Why the calculator pays back so fast

The build cost of a calculator like this is in the range of a single month of operational salary for one estimator. The system handles many estimators simultaneously, runs forever, and improves as the firm encodes additional rules and product variants.

The estimator's reclaimed time is the largest piece. Five minutes per quote times five quotes a day times two hundred working days times several estimators adds up to a year of full-time work, recovered. The firm uses that time to handle more quotes, which converts to more orders, which compounds.

The second piece is win-rate improvement. A customer who can have a configured quote during the same phone call presents differently to the buyer than a customer who has to wait until tomorrow. The buyer's sense that the supplier is on top of their work shapes the decision. Win rates rise when the cycle tightens.

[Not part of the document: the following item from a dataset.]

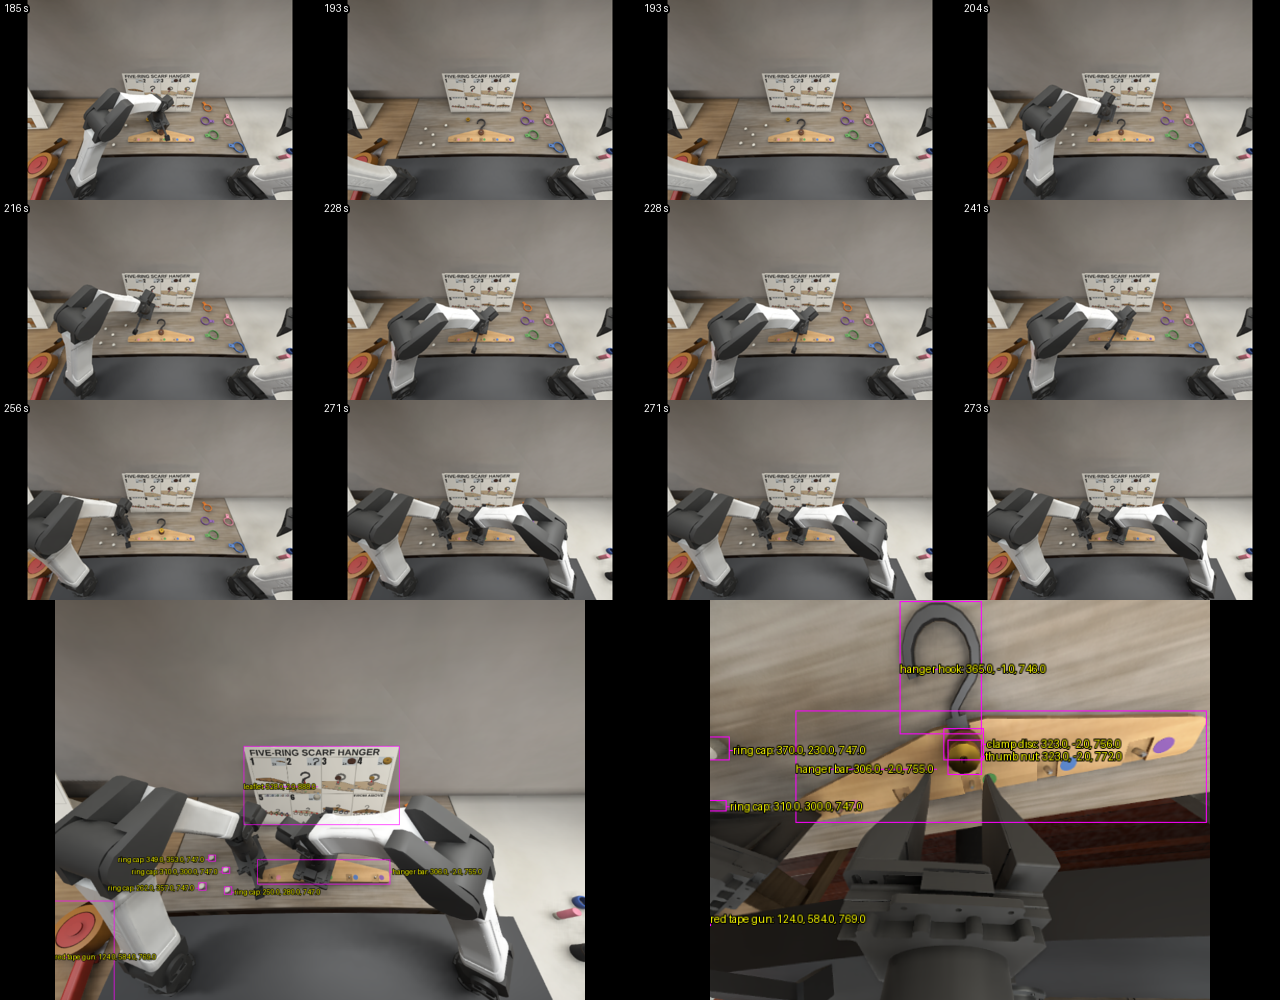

The third piece, hard to measure but real, is the founder's freed attention. A founder who is no longer firefighting estimating bottlenecks has time to think about what the firm should look like in two years. That kind of thinking is what creates the difference between firms that grow and firms that just get busier.

The category this applies to

This pattern applies anywhere the product is custom-configured and the quote requires arithmetic the team is currently doing by hand. Interior hardware. Industrial fabrication. Custom signage. Heavy machinery components. Bespoke furniture. Made-to-measure clothing. Custom packaging.

In every one of these categories, the firm with the right calculator beats the firm without it on speed, accuracy, and operational cost. The buyer experience also shifts because configured quotes feel more professional than handwritten ones.

The reason most firms in these categories do not have the calculator is not technical. It is that nobody has done the math of the current cost and the cost of the build side by side. The work feels normal because everyone in the category does it the same way.

What to build, in order of payback

A calculator-shaped intervention has a clear order of operations.

First, identify the single highest-volume quote shape. Every category has one or two shapes that produce 70 to 80 percent of the quotation work. Start there.

Second, encode the rules. Sit with the estimator for a day. Watch them produce three or four quotes. Capture what they do, in what order, with what reference data. The encoding is the hard work. The software is the easy part.

Third, build the calculator around the encoded rules. The interface matters less than the rules. The estimator is the user; the calculator should produce the result the estimator would have produced manually, faster.

Fourth, deploy alongside the existing workflow for a week. The estimator produces quotes both ways and compares. This builds trust and surfaces edge cases.

Fifth, retire the manual workflow.

This pattern, done well, is the highest-leverage operational intervention available to a custom-configured business. The math favours it overwhelmingly, and yet most firms in the category have not done it.